— Вечно вы стараетесь от нее отделаться…
— Так ведь, гражданка начальница, — сказала Маша, — ее могут скоро отправить. Зачем же мы будем сажать ее в ленту?
— Посади ее за машину — она график сорвет, и ничего с ней не сделаешь.
Левицкая сделала нетерпеливое движение:
— Конечно, если человеком не заниматься и предоставить его самому себе…
Маша усмехнулась:
— А если этот человек не хочет, чтобы им занимались?
— Почему вы так решили, что она не хочет?
Белоненко с интересом взглянул на Добрынину, но она не заметила его взгляда и горячо продолжала, глядя на Левицкую:
— Разве вы мало с нею говорили? Уж каких только бесед не вели! Она ничего не хочет ни слушать, ни понимать. Чем больше вы ее уговариваете, тем хуже она становится. Давно пора отправить ее из колонии! Пусть хватит шилом патоки, тогда узнает, что ей здесь не дом отдыха…
— Маша! Да что ты говоришь? — воскликнула Марина с упреком.
— Добрынина права, — сказал Белоненко.
Все повернулись к нему. Горин оторвался от тетради, где делал какие-то пометки, и удивленно переспросил:
— Простите, я немного не понял…
— Я согласен с Добрыниной. Наша колония не для таких, как Волков и Воропаева. Почему? Да потому, что у нас не тот режим. Они пользуются тем, что здесь имеется много послаблений, и пользуются этим незаслуженно. Таким, как они, нужна строгая изоляция, режим и ограничения.

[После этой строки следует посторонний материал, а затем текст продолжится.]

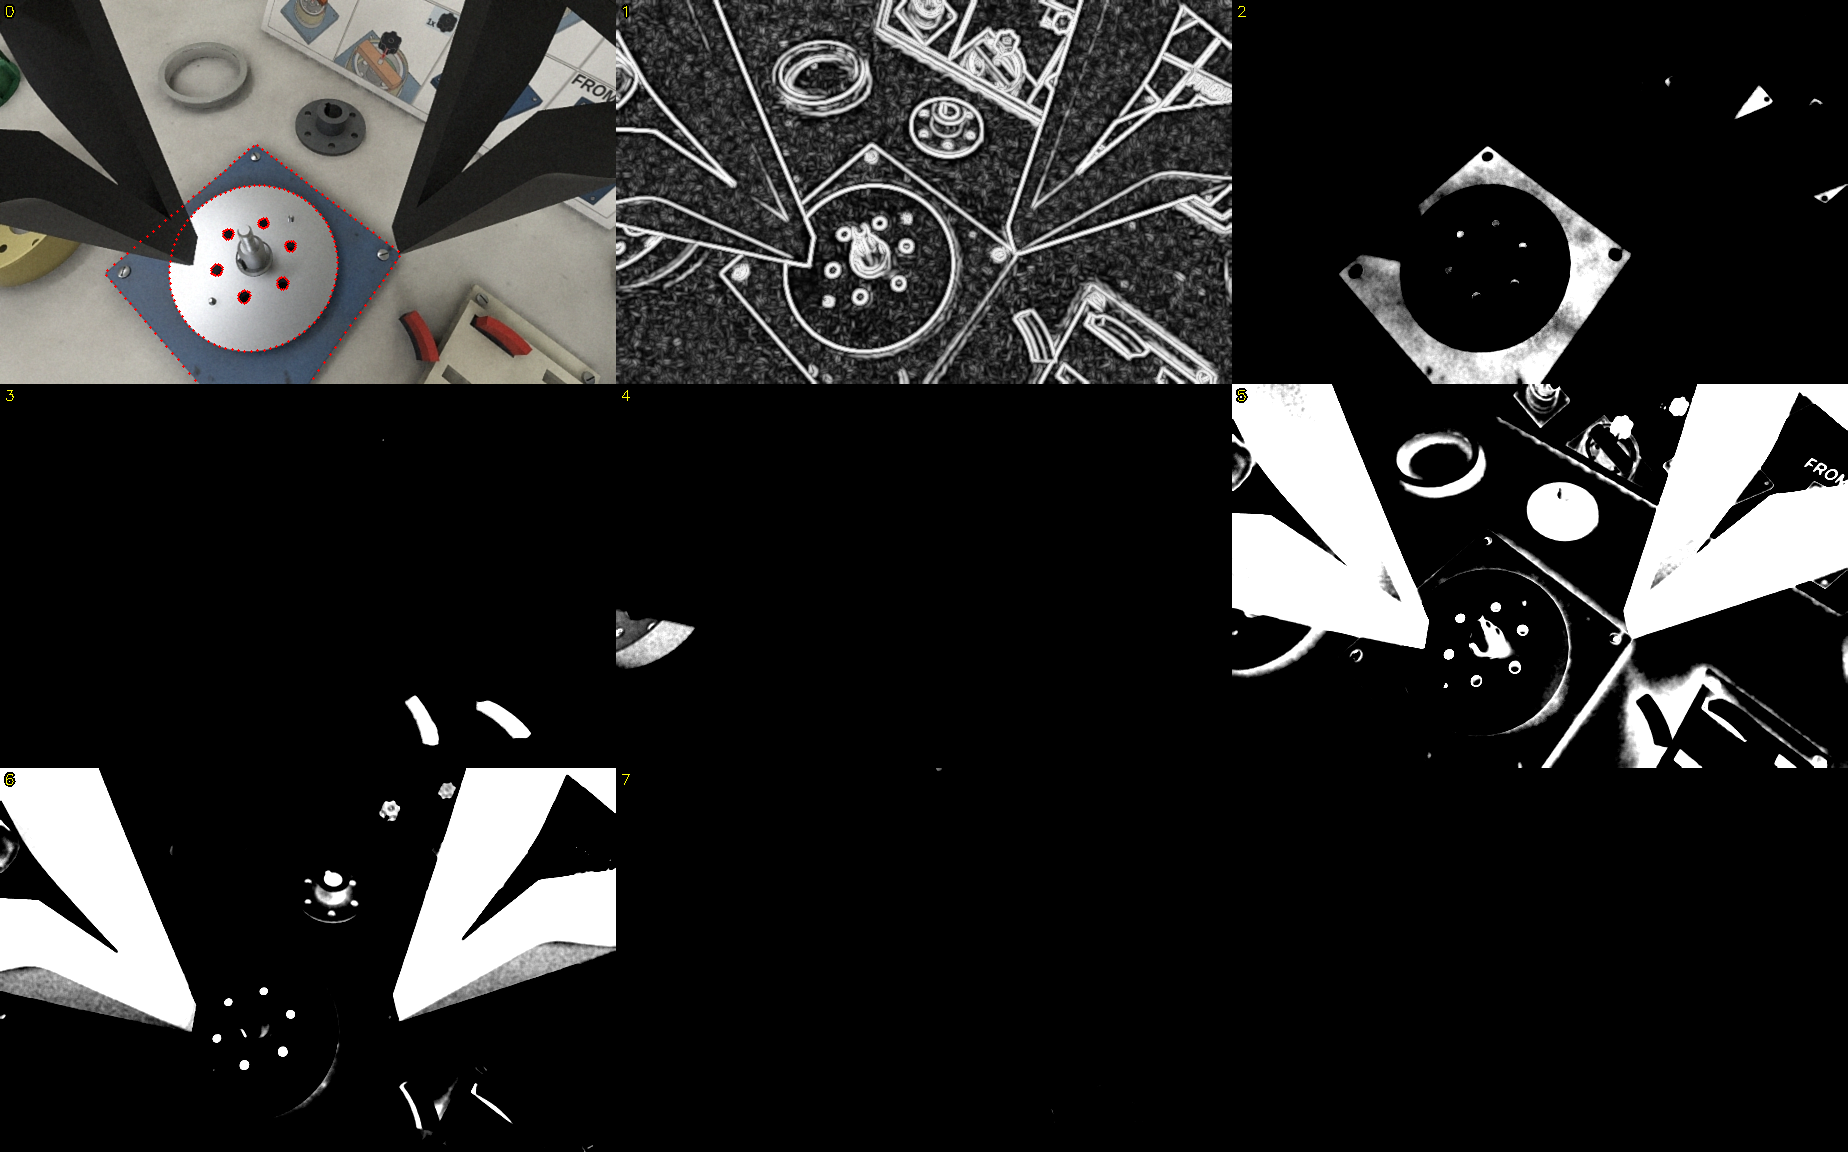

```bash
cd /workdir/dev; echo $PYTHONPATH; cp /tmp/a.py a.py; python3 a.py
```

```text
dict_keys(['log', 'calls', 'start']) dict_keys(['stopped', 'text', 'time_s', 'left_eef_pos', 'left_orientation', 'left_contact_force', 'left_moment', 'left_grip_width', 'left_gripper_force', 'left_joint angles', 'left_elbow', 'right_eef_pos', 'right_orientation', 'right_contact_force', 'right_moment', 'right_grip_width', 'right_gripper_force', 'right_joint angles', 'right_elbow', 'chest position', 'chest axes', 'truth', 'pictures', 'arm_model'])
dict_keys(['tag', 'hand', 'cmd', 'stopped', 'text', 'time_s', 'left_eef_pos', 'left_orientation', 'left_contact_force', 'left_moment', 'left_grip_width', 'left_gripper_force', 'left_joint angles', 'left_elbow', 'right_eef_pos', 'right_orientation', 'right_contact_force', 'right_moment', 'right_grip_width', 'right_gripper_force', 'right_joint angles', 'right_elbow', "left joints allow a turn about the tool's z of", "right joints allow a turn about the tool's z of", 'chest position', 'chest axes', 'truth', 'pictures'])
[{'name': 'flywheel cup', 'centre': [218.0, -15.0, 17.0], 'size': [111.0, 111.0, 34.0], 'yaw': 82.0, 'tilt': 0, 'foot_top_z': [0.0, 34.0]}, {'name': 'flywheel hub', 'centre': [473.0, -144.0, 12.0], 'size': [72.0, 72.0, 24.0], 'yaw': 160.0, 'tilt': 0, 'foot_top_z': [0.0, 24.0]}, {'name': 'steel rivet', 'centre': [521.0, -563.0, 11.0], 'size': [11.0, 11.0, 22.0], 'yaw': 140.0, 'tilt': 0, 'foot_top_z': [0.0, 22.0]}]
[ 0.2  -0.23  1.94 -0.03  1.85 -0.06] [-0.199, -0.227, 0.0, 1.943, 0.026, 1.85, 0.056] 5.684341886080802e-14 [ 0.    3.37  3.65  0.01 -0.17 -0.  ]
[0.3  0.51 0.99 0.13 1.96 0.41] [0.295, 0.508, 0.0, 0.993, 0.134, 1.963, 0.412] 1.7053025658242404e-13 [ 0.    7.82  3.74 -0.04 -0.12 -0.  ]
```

— Но позвольте, Иван Сидорович! — вспыхнула Левицкая. — Это же противоречит основному вашему принципу! Вместо того чтобы исправлять человека в лучших условиях, вы предлагаете вернуть его в среду, где он погибнет окончательно! Я, конечно, понимаю, что возраст и все эти инструкции… Но если говорить в принципе…
— И если говорить в принципе, то все равно: нельзя применять одни и те же методы воспитания без разбора к каждому…
— Но принципы гуманизма…
— Гуманизм — это не ханжество, — перебил Левицкую Белоненко. — Но, однако, мы отвлекаемся. Вопрос о переводе Волкова и Воропаевой решен. Мы не имеем права держать их здесь, как переростков. Оба они — взрослые люди и должны, наконец, сами задуматься о своем будущем. Мы здесь с ними достаточно повозились и сделали все, что было в наших силах и возможностях. С Воропаевой занимались больше, чем с любой из наших колонисток, с Волковым я разговаривал последний раз две недели назад, хотя знал, что у нас они долго не задержатся. Впрочем, об этом они и сами знают?
— Очень плохо, что знают! — вырвалось у Маши. — Еще напоследок какой-нибудь номер выкинут…
— Да брось ты, Маша! Что это ты так нападаешь на них? — Марина была недовольна своей приятельницей, которая, как ей казалось, должна была быть более чуткой к таким изломанным, исковерканным людям, как Анка Воропаева. — Волкова я почти не знаю, — продолжала она, — и, откровенно говоря, он мне очень не нравится, но Воропаеву мне жалко… Она вся какая-то обозленная, задерганная… А ведь неглупая девушка. Я понимаю, что в колонии их держать нельзя, но, если Воропаева попадет на женский лагпункт, она станет еще хуже.
— А как вы думаете, Воронова, — сказал Белоненко, — где бы для нее было лучше? На воле? Она жила там, но, кажется, свобода представлялась ей как свобода для нее лично: что хочу, то и делаю. У нее не первая судимость и не первая наша колония, куда она попала. И где бы она ни была — везде ей было плохо. Оттого что к ней относились внимательно, она становилась не лучше, а хуже. Что же теперь нужно сделать, чтобы ей стало лучше? Она сама не знает, чего хочет. Волков хоть лес любит, а Воропаева, какую бы работу ей ни поручили, относится с одинаковым равнодушием и делает так, лишь бы к ней особенно не придирались. А ведь придется же ей когда-нибудь работать на воле? Не собирается же она всю жизнь в лагерях провести?